Пасторальная симфония | страница 4



Наступила крайне стеснительная минута. И так как ни жена, ни дети не знали, что перед ними находится слепая, они никак ни могли объяснить себе того исключительного внимания, с которым я направлял ее шаги. Я сам был до-нельзя выбит из колеи теми странными стонами, которые стала испускать несчастная калека, едва лишь моя рука оставила руку, за которую я держал ее во время поездки. Это не было человеческим стоном: можно было подумать, что жалобно скулит собачонка. Вырванная в первый раз из узкого круга привычных впечатлений, составлявших для нее весь ее мир, она никак не могла устоять на ногах, а когда я придвинул ей стул, она свалилась на землю, точно совсем не зная, что на него можно сесть; я подвел ее ближе к очагу, и она несколько успокоилась, когда ей удалось опуститься на корточки в той самой позе, в которой я увидел ее в первый раз прижавшейся к облицовке камина у старухи. В кабриолете она тоже соскользнула с сиденья и всю дорогу сидела у моих ног. И все-таки жена стала мне помогать, ибо естественные движения оказываются у нее самыми лучшими, но зато разум ее все время восстает и нередко берет верх над сердцем.

— Куда же оно теперь денется? — спросила она после того, как девочка была наконец устроена.

У меня задрожала душа, когда я услышал этот средний род, и я с трудом совладал с движением негодования.

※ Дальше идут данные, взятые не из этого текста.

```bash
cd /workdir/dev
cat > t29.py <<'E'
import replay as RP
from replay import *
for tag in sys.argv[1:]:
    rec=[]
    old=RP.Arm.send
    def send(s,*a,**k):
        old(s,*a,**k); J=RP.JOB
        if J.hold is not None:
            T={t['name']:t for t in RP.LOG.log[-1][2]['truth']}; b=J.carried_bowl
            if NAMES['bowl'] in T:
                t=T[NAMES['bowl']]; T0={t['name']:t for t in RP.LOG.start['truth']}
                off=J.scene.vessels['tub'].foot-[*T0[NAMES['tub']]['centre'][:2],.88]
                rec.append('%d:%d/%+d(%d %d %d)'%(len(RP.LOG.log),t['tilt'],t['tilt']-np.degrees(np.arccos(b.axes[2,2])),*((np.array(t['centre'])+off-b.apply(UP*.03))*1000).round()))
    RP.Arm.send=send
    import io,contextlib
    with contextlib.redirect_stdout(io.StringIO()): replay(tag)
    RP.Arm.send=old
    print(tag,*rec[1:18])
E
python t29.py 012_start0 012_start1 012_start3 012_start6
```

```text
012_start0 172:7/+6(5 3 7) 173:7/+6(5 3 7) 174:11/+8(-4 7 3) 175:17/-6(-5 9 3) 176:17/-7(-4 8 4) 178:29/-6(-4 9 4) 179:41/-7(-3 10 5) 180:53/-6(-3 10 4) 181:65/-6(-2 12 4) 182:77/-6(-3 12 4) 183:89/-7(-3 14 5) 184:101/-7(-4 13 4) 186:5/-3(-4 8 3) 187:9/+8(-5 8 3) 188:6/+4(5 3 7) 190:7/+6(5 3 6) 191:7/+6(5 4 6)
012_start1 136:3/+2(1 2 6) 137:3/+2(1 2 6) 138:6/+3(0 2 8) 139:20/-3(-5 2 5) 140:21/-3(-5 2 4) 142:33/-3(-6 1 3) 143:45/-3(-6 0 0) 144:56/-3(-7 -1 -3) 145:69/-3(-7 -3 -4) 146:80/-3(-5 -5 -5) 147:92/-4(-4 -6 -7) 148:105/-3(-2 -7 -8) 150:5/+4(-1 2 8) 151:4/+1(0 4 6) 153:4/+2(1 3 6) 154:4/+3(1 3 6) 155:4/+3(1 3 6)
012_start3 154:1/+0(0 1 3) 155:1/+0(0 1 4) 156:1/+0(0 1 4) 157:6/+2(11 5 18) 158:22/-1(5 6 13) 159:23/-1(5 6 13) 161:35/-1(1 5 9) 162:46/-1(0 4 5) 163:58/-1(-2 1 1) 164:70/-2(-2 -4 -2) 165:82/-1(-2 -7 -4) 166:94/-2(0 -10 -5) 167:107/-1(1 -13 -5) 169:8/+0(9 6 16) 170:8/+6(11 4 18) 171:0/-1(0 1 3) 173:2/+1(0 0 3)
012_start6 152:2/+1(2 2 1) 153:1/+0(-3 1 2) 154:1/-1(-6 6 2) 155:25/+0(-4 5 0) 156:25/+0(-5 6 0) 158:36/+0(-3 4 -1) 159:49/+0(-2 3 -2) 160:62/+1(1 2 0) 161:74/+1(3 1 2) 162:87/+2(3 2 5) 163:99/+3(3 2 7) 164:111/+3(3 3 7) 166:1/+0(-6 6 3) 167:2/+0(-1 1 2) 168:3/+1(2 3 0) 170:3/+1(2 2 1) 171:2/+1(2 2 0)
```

Все еще под сильным впечатлением своей долгой и мирной думы я сдержался и, повернувшись к своим, снова ставшим в кружок, положил руку на голову слепой.

— Я привел потерянную овцу, — сказал я со всей торжественностью, на какую я был способен.

Но Амелия не допускает мысли, что в евангельском учении может содержаться крупица неразумия или сверхразума. Я увидел, что она собирается возражать, и тогда я сделал знак Жаку и Саре, уже привыкшим к нашим мелким супружеским пререканиям и к тому же весьма мало любопытным от природы (часто даже недостаточно любопытным, по-моему). Но поскольку жена все еще была в замешательстве и как будто даже раздражена присутствием посторонней:

— Ты можешь говорить и при ней, — вставил я: — бедная девочка ничего не понимает.

Амелия начала с заявления, что она мне нисколько не возражает, — это обычное начало ее нескончаемо длинных разговоров, — и что ей, как всегда, остается только подчиняться всем моим абсолютно непрактичным, идущим вразрез с приличиями и здравым смыслом выдумкам. Выше я уже упоминал, что я еще ровно ничего не решил относительно будущего устройства этой девочки. Я всего только предусматривал (и при этом крайне смутно) возможность устроить ее у нас и должен сказать, что никто другой, как сама же Амелия, натолкнула меня на эту мысль, когда спросила, не нахожу ли я, что «у нас в доме и без того народу довольно». Потом она подчеркнула, что я всегда вырываюсь вперед, нисколько не заботясь о том, хватает ли сил у тех, кто живет со мной рядом; что, по ее мнению, пятерых детей и без того с нас достаточно и что после появления на свет Клода (который как раз в эту минуту, словно откликаясь на свое имя, начал кричать в колыбели) «счет», можно сказать, переполнен и что она совсем сбилась с ног.